Mud Lake is about 40 miles northwest of Idaho Falls. It sits between Rexburg and Howe off Highway 33. A 1978 newspaper clipping refers to it as the last “Last Frontier.” Though the first white settlers arrived in the early 1900s, it didn’t officially become a city until 1968.

Osborne Russell was the first trapper to come through the area in 1835. In one of his journal entries Petersen shared with Idaho Magazine earlier this year, Osborne describes a landscape filled with fat buffalo and hundreds of friendly Bannock tribal members.
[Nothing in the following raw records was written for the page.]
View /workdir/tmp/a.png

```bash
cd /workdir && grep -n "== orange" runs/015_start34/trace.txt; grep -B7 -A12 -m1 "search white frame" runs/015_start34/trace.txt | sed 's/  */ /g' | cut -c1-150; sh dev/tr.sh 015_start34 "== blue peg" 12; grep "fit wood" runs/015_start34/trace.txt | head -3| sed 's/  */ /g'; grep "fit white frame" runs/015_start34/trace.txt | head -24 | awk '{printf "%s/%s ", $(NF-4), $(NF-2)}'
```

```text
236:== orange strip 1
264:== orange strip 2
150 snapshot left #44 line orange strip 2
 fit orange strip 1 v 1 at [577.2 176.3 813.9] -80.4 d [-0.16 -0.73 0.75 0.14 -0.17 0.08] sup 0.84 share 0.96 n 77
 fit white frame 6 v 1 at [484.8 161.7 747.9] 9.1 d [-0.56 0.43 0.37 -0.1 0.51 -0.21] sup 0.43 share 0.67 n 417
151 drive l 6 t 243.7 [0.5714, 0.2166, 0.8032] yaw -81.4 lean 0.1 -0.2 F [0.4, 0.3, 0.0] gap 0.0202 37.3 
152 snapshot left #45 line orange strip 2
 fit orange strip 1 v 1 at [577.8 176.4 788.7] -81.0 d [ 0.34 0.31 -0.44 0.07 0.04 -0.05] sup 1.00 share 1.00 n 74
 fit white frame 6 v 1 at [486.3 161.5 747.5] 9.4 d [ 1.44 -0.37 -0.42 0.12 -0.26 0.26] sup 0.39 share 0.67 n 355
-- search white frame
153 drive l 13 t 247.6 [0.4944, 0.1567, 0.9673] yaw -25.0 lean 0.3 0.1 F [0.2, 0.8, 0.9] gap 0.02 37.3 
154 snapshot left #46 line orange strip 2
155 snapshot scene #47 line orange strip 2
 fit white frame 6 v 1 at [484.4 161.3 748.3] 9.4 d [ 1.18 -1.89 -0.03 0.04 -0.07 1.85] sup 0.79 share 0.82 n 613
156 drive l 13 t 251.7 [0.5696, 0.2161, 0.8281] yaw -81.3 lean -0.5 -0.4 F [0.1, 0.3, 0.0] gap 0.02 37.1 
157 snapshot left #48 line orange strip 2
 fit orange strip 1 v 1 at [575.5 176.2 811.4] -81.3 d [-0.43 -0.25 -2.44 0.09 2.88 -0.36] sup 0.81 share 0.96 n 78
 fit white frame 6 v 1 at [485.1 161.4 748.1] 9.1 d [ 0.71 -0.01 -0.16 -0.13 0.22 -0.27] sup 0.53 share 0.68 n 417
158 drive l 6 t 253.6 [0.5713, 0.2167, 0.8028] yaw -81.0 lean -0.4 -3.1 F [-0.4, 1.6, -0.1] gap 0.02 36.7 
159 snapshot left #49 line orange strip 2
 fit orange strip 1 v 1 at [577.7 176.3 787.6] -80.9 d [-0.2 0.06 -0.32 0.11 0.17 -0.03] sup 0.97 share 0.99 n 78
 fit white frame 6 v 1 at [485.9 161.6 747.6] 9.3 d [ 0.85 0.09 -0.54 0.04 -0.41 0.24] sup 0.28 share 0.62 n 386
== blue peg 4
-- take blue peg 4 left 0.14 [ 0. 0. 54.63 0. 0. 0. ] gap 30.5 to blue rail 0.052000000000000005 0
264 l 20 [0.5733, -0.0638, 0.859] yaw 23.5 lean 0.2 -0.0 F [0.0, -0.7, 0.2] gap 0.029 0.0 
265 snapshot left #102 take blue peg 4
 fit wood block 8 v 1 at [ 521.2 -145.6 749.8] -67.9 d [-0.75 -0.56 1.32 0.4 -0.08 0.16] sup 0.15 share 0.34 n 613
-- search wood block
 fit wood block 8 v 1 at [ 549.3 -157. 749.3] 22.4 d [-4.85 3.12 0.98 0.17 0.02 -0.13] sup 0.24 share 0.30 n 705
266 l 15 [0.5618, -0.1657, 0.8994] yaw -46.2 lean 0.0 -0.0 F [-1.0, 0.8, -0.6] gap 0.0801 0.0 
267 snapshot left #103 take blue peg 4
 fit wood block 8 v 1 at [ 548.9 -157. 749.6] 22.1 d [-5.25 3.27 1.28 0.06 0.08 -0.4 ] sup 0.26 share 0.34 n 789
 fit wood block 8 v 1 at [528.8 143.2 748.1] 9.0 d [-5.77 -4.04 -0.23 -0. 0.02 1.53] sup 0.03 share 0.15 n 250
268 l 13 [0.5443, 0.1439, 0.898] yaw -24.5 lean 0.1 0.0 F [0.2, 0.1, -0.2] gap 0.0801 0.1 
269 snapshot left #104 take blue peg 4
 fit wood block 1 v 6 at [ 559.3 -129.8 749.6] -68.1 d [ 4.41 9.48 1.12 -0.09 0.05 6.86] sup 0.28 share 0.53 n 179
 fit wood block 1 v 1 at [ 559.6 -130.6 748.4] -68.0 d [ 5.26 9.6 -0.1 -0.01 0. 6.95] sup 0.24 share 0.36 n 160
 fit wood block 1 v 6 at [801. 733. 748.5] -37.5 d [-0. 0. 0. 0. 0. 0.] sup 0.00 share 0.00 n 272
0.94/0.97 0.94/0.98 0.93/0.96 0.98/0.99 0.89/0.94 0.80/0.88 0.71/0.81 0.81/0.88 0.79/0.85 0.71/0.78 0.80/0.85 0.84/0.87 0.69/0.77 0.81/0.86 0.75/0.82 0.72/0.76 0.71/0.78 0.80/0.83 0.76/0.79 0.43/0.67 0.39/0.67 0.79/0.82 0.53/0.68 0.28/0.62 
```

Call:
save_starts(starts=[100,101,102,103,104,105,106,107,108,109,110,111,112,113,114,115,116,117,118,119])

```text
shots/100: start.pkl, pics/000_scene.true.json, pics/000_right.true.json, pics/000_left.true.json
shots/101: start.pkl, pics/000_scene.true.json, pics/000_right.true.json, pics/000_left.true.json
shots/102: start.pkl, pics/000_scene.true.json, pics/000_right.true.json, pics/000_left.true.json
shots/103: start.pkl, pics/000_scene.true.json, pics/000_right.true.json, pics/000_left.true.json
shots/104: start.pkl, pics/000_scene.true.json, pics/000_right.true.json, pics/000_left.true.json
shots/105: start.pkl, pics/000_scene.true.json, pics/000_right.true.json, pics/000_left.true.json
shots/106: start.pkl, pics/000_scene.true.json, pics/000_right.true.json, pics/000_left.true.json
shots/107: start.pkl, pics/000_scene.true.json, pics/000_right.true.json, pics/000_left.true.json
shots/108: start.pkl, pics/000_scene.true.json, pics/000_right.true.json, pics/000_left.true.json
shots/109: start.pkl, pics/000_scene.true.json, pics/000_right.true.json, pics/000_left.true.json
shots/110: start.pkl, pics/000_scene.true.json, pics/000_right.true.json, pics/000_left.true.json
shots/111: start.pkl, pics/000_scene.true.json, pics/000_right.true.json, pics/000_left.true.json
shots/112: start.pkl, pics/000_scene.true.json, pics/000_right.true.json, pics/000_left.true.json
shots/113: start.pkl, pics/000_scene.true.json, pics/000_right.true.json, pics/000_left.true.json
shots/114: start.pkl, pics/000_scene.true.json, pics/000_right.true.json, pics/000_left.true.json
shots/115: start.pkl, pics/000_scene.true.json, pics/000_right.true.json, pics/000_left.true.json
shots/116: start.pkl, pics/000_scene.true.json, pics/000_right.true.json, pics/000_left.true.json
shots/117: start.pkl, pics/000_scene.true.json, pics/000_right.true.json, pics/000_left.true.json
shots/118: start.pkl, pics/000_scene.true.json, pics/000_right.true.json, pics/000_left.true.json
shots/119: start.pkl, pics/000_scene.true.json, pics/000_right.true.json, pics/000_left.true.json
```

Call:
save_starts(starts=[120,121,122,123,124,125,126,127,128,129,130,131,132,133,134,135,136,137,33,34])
Mud Lake’s first permanent white settler was Horace Jackett in 1901. Before then, it was a place where horse thieves and outlaws came to hide.

andy and mary nelson
Andy and Mary Nelson settled in Mud Lake in 1921. The house they built is still standing. | Courtesy Mud Lake Museum

A small shell of a home purchased by Andy and Mary Nelson in 1921, which they filled in with mud and grass bricks they made on their own, is still standing.

nelson house
Mud Lake Museum display showing photos of the house Andy and Mary Nelson lived in. | Rett Nelson, EastIdahoNews.com

The remoteness and sense of loneliness some people experienced in Mud Lake is illustrated in a story told about the couple in 1926. In a museum display, the Nelsons says they “were enthralled and delighted” when they went to a neighbor’s house and listened to a radio for the first time. Read it below.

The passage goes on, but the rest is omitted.